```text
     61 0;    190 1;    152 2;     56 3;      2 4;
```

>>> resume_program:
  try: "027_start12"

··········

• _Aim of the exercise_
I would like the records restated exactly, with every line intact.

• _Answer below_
```text
     61 0;    190 1;    152 2;     56 3;      2 4;
```

>>> resume_program:
  try: "027_start12"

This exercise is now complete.